According to Woods, there are just two pit bulls currently registered with the city. He noted that residents who have unregistered pit bulls or pit bull mixes will face penalties.
“If you live in Hogansville, and you own a pit bull, I would suggest that you come to City Hall and take the necessary steps to comply with our pit bull ordinance,” said Woods. “The purpose of this law is not to harass pit bull owners, but to keep our community safe.”
According to DogsBite.org, a nonprofit research and education organization that conducts research on severe and fatal dog attacks inflicted by dangerous dog breeds, there have been 18 documented cases in the United States of people who have died in pit bull attacks so far in 2015. Eight of those victims were children age 10 or younger.
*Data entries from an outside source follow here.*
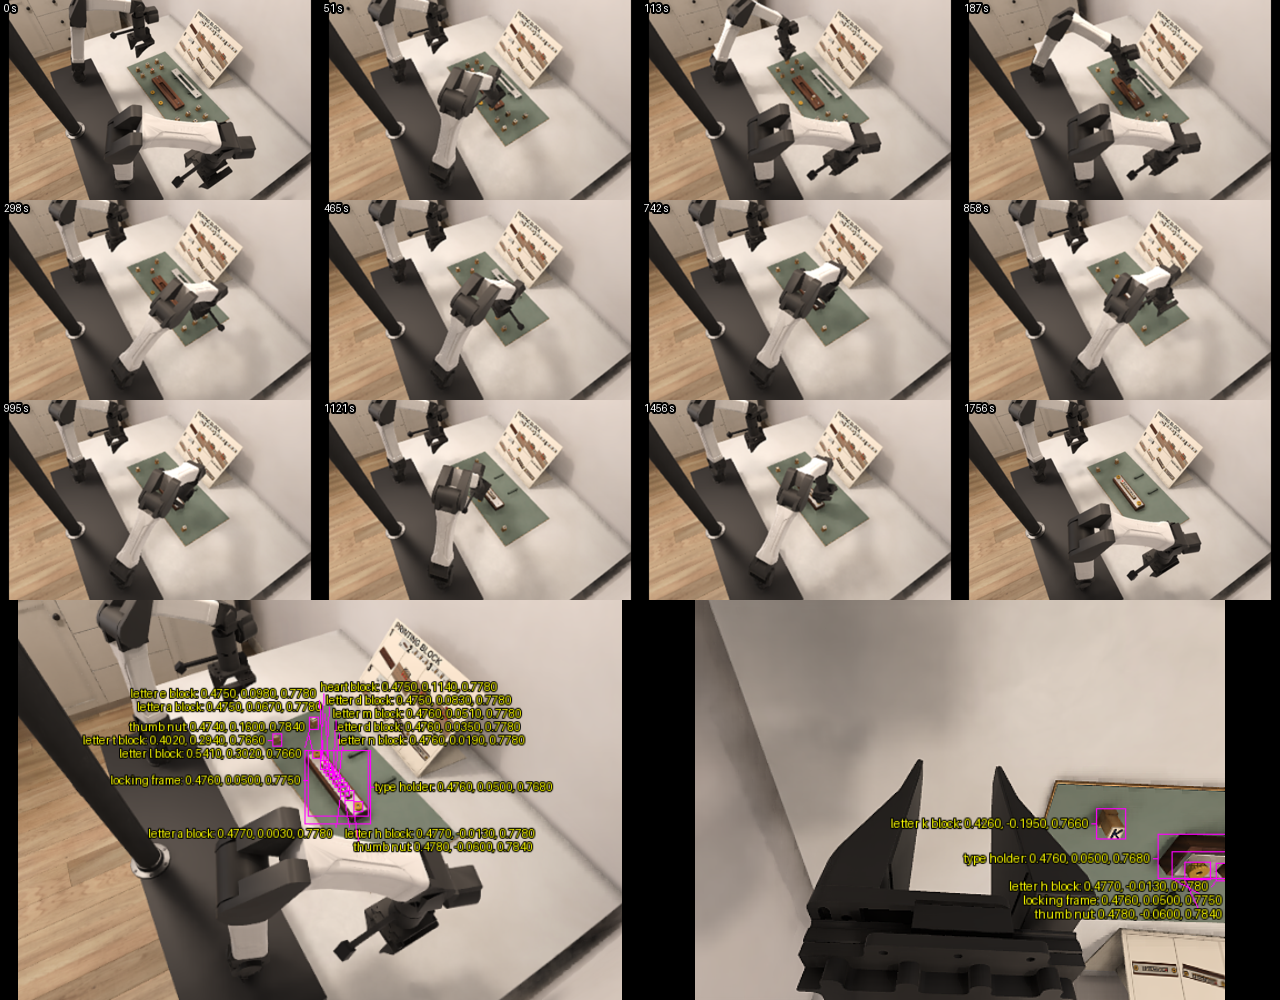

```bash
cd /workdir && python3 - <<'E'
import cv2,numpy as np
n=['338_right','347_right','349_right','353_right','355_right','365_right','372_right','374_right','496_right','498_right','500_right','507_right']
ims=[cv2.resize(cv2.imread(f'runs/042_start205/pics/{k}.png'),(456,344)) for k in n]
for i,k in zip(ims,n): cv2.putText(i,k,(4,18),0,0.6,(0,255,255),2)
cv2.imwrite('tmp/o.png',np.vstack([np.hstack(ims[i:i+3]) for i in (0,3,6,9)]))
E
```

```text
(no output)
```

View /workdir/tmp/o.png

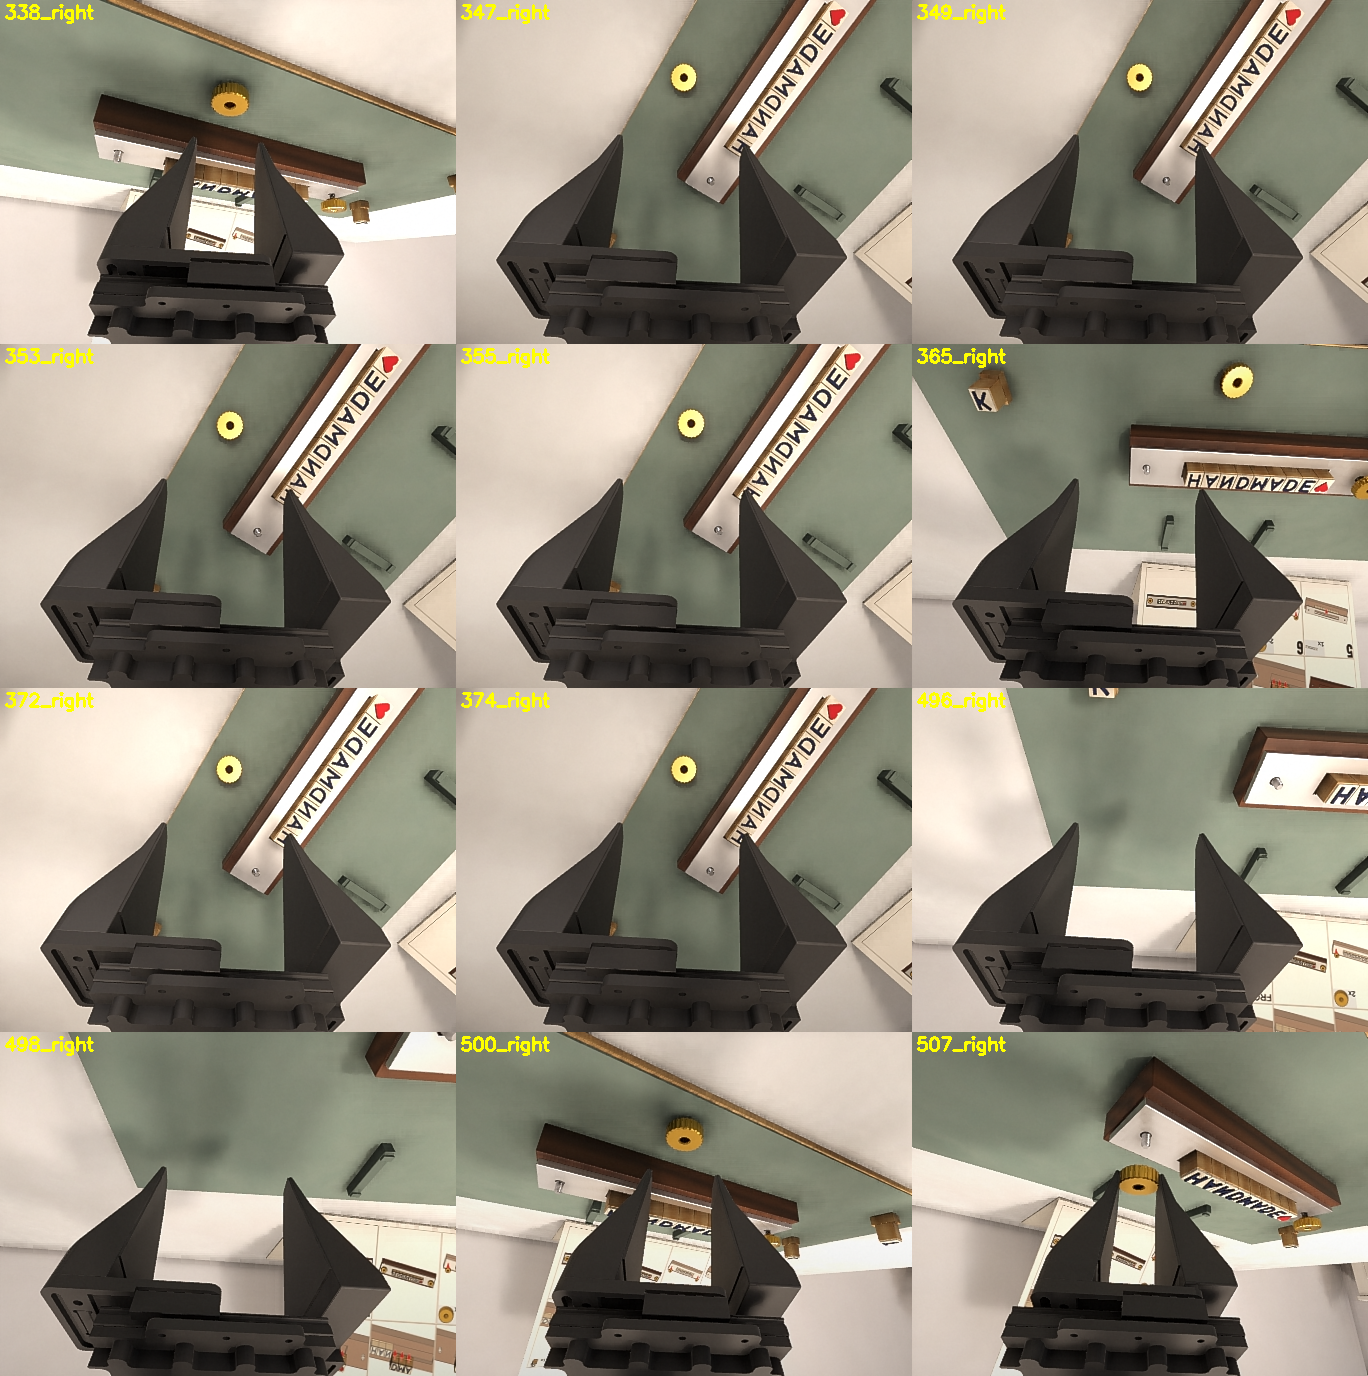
The organization also recorded 42 people mauled to death during 2014 by pit bulls in the United States, 19 of those victims were children.
A more dangerous breed?
“I don’t think that pit bulls are necessarily more dangerous than any other breed of dog,” said Chris Bussey, director of the LaGrange-Troup County Animal Shelter. “It has a lot to do with how they are raised.”
Woods echoed Bussey’s statement, but added that the number of documented cases in which pit bulls have been responsible for attacking people necessitates preventative measures against possible attacks.
“Pit bulls are generally big, strong dogs that are capable of overpowering a grown man,” said Woods. “No matter how cute and cuddly they are, they will always have that wild, instinctual nature within them that can make them become dangerous.”
Mulliniks is grateful that he and his dog were not more seriously injured. He hopes that the incident will prompt the city to be more diligent about enforcing the pit bull ordinance.
“It usually takes something bad to happen before change is enacted,” said Mulliniks. “I really hope some good comes out of this. I would love for Hogansville, LaGrange and all of Troup County to somehow spread the word about the vicious dog ordinance.”